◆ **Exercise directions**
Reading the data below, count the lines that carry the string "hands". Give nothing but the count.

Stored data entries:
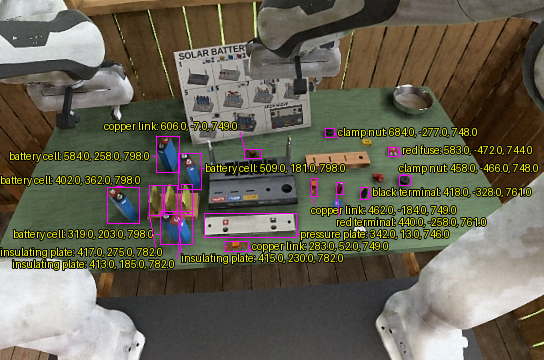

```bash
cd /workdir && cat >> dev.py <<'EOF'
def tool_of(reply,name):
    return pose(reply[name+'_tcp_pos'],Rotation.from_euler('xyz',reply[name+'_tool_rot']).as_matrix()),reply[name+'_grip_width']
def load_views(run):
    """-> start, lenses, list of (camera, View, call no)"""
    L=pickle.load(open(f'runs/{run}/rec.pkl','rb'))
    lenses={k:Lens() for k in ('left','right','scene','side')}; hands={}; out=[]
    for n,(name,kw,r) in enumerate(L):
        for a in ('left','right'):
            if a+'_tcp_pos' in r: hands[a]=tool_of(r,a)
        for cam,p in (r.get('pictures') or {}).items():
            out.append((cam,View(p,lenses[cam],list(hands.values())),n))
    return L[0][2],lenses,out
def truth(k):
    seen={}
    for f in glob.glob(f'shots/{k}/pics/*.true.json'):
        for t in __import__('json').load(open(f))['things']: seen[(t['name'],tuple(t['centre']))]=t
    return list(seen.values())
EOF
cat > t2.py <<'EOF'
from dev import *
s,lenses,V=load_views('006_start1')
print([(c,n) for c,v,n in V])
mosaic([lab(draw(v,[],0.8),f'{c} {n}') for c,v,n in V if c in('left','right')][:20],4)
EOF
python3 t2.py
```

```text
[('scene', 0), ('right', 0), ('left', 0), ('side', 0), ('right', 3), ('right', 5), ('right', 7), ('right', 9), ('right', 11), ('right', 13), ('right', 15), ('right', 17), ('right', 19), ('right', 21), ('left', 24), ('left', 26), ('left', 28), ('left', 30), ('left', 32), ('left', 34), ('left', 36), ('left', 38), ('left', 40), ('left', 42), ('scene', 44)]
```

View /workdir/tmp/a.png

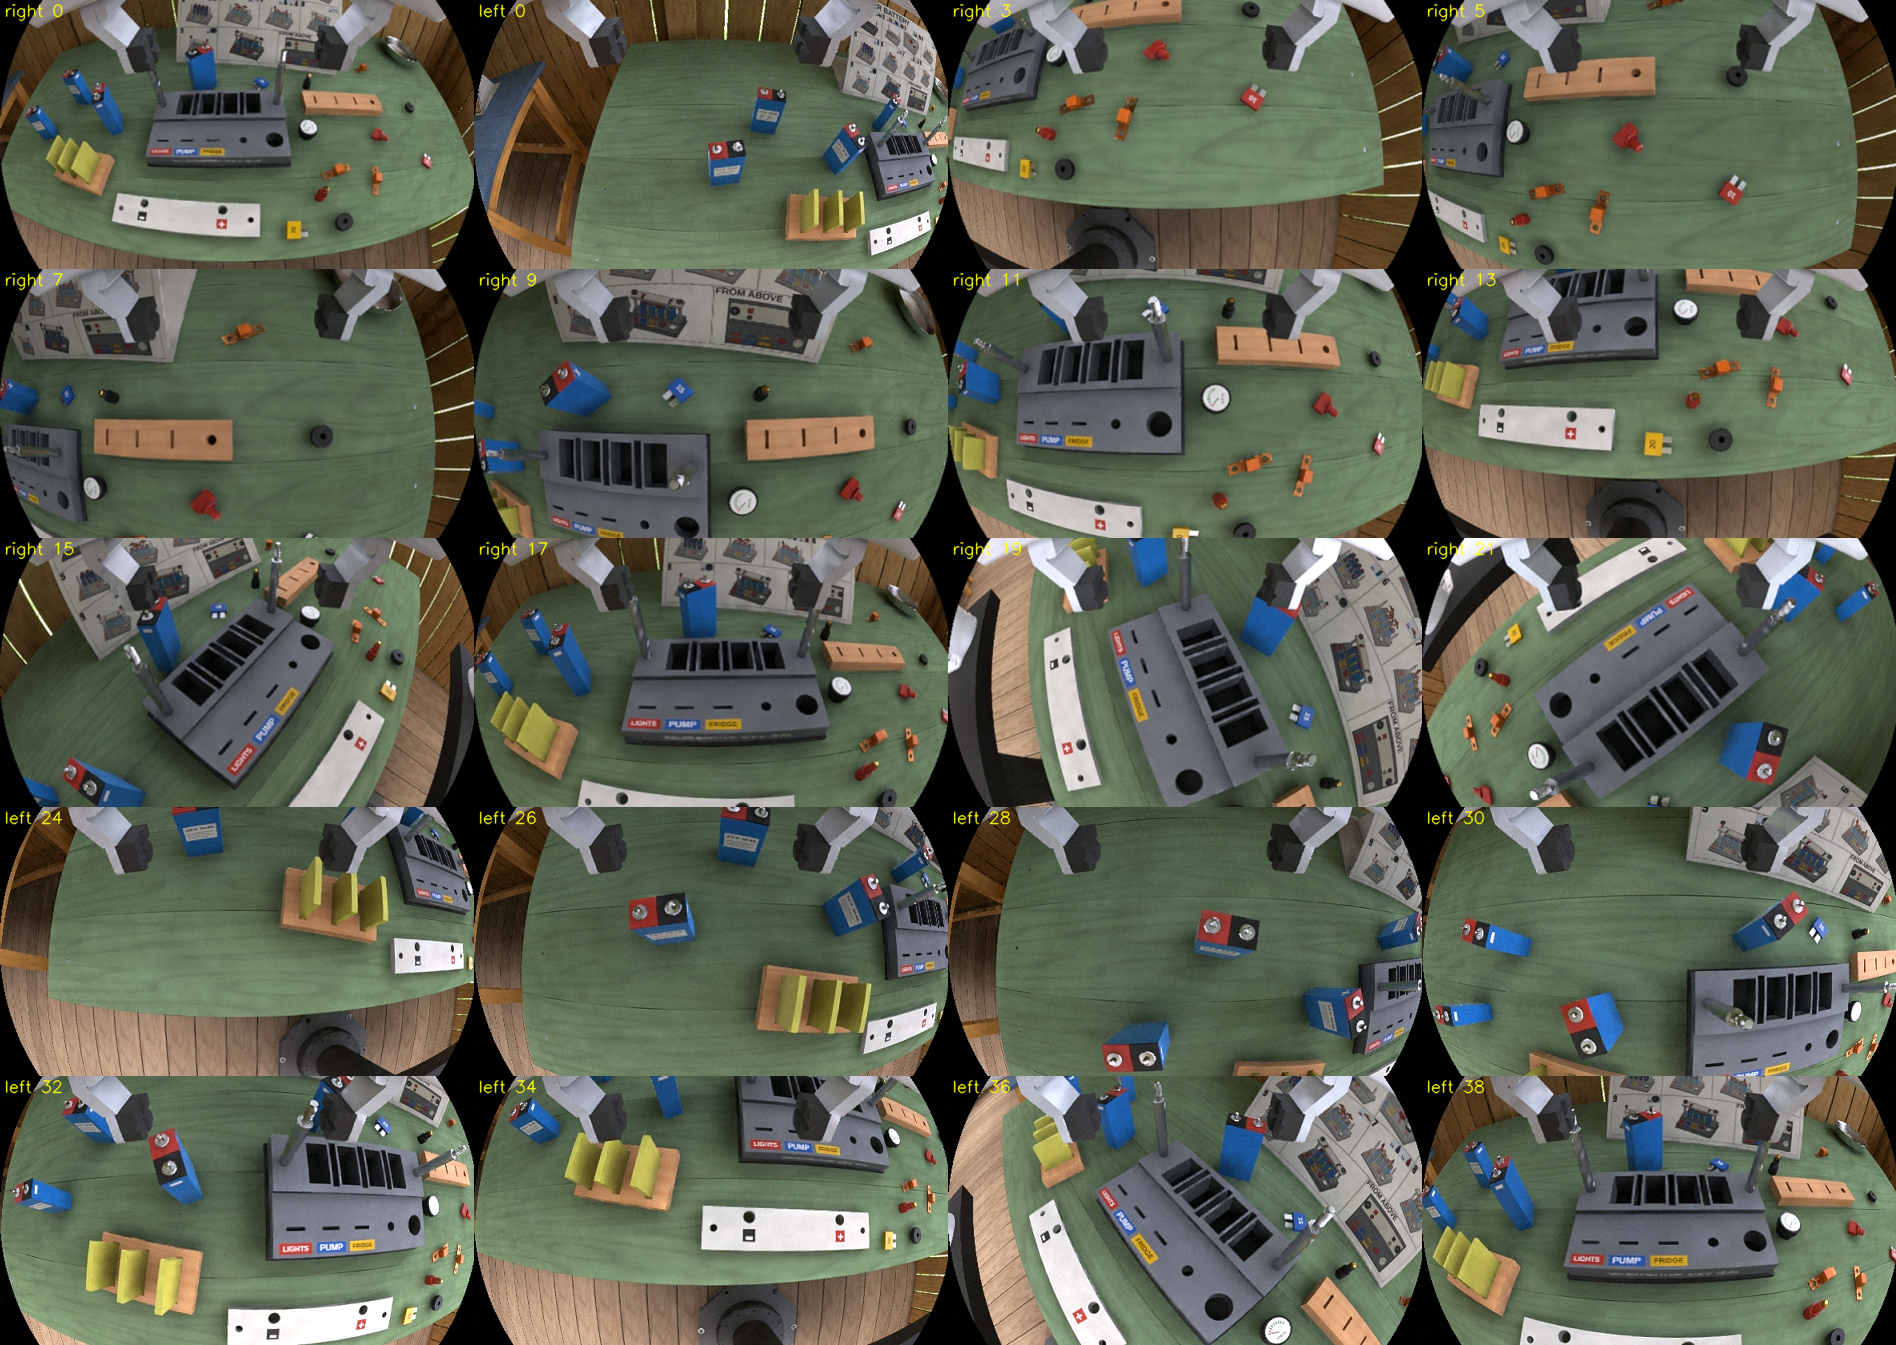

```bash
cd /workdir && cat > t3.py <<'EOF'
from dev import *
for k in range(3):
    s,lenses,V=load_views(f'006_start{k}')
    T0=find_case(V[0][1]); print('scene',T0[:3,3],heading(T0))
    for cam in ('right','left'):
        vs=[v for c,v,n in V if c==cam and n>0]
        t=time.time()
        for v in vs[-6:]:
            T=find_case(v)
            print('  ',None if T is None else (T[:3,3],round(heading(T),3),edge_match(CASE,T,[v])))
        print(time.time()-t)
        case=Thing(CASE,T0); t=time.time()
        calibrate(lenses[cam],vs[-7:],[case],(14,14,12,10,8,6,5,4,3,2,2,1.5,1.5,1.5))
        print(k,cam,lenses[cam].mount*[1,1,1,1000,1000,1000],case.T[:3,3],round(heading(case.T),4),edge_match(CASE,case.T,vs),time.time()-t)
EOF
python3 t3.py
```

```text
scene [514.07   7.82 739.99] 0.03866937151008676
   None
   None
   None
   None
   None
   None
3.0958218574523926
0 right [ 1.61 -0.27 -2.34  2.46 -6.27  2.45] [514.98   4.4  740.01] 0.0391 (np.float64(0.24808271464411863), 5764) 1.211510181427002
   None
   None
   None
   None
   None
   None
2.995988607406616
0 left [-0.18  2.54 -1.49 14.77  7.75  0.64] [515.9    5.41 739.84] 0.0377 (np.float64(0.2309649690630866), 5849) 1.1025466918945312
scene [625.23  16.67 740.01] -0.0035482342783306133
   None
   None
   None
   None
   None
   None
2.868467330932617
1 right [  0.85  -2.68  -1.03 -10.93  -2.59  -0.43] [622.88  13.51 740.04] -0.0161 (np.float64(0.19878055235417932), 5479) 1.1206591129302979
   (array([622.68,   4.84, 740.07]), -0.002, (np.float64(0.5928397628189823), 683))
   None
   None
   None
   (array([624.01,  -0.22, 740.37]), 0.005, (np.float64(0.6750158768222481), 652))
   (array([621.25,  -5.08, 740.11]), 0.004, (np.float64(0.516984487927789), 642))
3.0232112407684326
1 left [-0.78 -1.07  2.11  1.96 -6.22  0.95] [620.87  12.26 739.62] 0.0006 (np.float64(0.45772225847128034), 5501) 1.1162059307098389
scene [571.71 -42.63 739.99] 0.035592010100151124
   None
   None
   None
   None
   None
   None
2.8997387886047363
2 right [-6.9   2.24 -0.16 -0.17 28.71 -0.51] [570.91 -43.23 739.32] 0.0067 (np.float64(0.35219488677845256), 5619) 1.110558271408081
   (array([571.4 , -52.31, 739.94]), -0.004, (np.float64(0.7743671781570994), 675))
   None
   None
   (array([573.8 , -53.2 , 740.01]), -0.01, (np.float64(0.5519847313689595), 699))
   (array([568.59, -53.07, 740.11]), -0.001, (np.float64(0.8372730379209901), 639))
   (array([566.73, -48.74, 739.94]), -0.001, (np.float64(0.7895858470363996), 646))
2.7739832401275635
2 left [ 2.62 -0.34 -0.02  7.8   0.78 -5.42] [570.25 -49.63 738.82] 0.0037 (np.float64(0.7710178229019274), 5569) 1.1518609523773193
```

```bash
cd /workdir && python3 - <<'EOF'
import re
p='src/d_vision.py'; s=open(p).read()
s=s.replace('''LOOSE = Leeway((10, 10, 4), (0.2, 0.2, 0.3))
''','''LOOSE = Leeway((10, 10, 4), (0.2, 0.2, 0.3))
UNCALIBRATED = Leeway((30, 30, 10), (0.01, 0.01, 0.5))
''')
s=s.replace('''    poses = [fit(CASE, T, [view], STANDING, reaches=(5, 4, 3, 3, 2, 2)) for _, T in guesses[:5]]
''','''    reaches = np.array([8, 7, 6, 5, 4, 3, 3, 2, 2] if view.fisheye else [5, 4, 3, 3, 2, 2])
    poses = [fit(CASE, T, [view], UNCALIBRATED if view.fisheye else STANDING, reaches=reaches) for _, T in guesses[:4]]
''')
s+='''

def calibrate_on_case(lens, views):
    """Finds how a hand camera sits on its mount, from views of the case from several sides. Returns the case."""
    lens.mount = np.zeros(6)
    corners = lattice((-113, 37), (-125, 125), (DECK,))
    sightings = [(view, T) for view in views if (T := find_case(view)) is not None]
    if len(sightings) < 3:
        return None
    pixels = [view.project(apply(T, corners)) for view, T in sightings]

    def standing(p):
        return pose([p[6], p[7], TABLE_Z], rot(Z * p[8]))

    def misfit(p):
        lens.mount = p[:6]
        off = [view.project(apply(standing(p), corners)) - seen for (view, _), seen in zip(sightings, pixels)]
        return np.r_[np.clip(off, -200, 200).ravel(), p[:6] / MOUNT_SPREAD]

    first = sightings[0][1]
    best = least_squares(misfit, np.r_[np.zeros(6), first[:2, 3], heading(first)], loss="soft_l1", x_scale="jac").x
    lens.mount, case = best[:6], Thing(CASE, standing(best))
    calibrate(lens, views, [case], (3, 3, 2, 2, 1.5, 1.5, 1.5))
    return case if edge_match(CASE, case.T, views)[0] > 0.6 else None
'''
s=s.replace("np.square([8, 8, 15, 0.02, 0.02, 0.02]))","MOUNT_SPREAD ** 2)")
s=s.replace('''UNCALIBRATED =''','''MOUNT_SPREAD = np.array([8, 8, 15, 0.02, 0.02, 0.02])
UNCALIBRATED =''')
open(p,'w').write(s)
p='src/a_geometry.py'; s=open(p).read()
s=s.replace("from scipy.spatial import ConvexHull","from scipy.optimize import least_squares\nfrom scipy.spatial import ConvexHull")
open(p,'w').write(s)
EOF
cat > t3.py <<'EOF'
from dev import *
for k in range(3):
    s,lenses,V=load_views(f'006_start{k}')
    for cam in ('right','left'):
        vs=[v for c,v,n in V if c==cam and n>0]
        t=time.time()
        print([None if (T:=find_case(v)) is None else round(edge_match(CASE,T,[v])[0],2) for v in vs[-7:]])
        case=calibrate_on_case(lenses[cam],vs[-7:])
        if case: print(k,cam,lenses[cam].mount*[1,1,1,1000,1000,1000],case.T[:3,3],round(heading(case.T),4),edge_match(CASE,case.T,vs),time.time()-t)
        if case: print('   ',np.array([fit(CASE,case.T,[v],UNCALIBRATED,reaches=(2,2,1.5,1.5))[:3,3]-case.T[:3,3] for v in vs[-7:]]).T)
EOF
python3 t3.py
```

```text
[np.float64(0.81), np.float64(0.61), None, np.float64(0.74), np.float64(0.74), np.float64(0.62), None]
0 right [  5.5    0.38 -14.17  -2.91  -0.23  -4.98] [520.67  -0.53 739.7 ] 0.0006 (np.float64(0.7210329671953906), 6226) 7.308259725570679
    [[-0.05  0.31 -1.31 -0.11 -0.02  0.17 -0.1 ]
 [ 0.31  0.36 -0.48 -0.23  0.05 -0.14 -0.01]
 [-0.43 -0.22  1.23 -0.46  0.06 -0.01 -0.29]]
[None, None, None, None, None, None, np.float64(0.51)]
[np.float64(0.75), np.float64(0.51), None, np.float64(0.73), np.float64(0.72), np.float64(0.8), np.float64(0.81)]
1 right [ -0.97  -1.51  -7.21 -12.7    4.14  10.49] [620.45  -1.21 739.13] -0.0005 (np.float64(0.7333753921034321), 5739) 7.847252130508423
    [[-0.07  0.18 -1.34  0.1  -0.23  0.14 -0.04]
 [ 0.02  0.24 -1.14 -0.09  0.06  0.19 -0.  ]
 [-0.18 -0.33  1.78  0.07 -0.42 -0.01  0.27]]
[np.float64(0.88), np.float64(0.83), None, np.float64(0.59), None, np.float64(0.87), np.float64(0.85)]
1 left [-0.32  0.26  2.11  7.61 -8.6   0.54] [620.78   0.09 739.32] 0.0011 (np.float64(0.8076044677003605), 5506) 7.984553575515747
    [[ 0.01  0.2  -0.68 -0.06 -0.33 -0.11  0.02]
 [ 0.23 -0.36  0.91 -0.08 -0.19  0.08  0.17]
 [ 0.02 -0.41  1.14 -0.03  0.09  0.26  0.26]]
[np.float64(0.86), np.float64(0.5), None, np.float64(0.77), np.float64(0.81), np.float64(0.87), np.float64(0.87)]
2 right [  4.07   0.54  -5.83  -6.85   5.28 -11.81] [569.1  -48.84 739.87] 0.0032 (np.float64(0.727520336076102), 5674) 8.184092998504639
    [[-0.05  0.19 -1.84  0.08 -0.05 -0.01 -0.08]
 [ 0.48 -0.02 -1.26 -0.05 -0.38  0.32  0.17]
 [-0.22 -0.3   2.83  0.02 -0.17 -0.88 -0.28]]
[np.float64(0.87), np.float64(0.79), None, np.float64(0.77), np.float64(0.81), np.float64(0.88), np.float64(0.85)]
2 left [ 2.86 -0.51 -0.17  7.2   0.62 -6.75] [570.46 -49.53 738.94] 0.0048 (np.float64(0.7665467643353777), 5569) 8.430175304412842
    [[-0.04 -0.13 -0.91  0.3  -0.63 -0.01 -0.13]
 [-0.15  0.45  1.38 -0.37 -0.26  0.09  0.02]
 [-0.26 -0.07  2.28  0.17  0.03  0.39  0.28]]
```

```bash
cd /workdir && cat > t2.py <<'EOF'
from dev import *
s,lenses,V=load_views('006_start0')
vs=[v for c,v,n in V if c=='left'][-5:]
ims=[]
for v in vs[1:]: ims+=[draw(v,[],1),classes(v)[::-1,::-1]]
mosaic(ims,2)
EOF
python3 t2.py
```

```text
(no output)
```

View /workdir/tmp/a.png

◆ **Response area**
3